Die hiergegen gerichtete Beschwerde der Antragsgegnerin ist zulässig ( § 621 e Abs 1 ZPO), insbesondere form- und fristgerecht eingelegt und begründet. Sie hat in der Sache keinen Erfolg.

Der angefochtene Beschluß hat hinsichtlich der Regelung der elterlichen Sorge Bestand.

Die internationale Zuständigkeit der deutschen Gerichte richtet sich nach den Vorschriften des Haager Minderjährigenschutzabkommens - MSA - vom 5.10.1961 (BGBl 71, II, 217), das hier anwendbar ist, weil das Kind seinen gewöhnlichen Aufenthalt in der Bundesrepublik Deutschland hat. Einen einschränkenden Vorbehalt gegenüber Angehörigen von Nichtvertragsstaaten nach Art. 13 III MSA hat die Bundesrepublik Deutschland nicht erklärt (BGH NJW 84, 1302 zu OLG Celle FamRZ 1982, 812). Die Tatsache, daß die Kindesmutter zwischenzeitlich ein Verfahren in Russland eingeleitet hat , steht der Entscheidung nicht entgegen, da das streitgegenständliche Verfahren zuerst eingeleitet wurde und die Behörden des Heimatstaates noch nicht in einer nach Art 4 MSA beachtlichen Weise eingegriffen haben.

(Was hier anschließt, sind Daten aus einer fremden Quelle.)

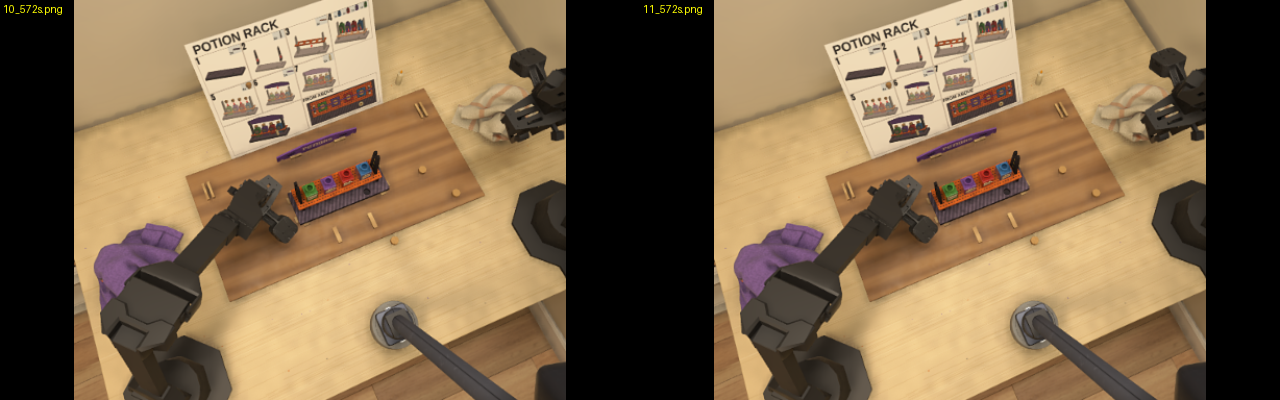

Im vorliegenden Fall ist die internationale Zuständigkeit nach Art. 1 MSA gegeben. Bei der Entscheidung darüber, welchem Elternteil nach Scheidung der Ehe die Sorge für das gemeinschaftliche Kind zustehen soll, handelt es sich um eine Schutzmaßnahme im Sinne dieser Vorschrift. Nach dem Ehe- und Kindschaftsrecht der Rußländischen Föderation besteht kein gesetzliches Gewaltverhältnis i. S. des Art. 3 MSA, das einer gerichtlichen Sorgerechtsregelung nach Art. 1 MSA entgegenstehen würde.

Das Kindschaftsrecht richtet sich nach dem Recht der früheren Union der Sozialistischen Sowjetrepubliken (UdSSR) (vgl. Bergmann-Ferid, Internationales Ehe- und Kindschaftsrecht, Rußland, Kap. III.B.2., Stand 31.12.1993; UdSSR, Kap. III.B., Stand 28.2.1991)). Nach Artikel 54 des russischen Ehe- und Familienkodexes haben Vater und Mutter gegenüber ihren Kindern die gleichen Rechte und Pflichten. Nach Artikel 34 hat das Gericht, wenn sich die Eltern bei der Scheidung nicht darüber einigen können, bei welchem von ihnen die Kinder verbleiben, zu entscheiden, bei welchem Elternteil welches Kind verbleibt. Es gibt also nach rußländischem Recht für den Fall der Scheidung keine automatisch kraft Gesetz eintretende Sorgerechtsregelung, vielmehr verbleibt es ohne gerichtliche Regelung bei der gemeinsamen elterlichen Sorge.

In der Sache hat das Amtsgericht - Familiengericht - Wiesbaden die Sorgerechtsregelung zutreffend nach deutschem Recht getroffen (Art. 2 MSA). Den hierzu angestellten Erwägungen schließt sich der Senat an.

Der Senat ist auf der Grundlage des neu gefaßten 1671 Abs. 2 Nr. 2 BGB davon überzeugt, daß die Aufhebung der gemeinsamen Sorge und die Übertragung auf den Antragsteller dem Wohl des Kindes am besten entspricht.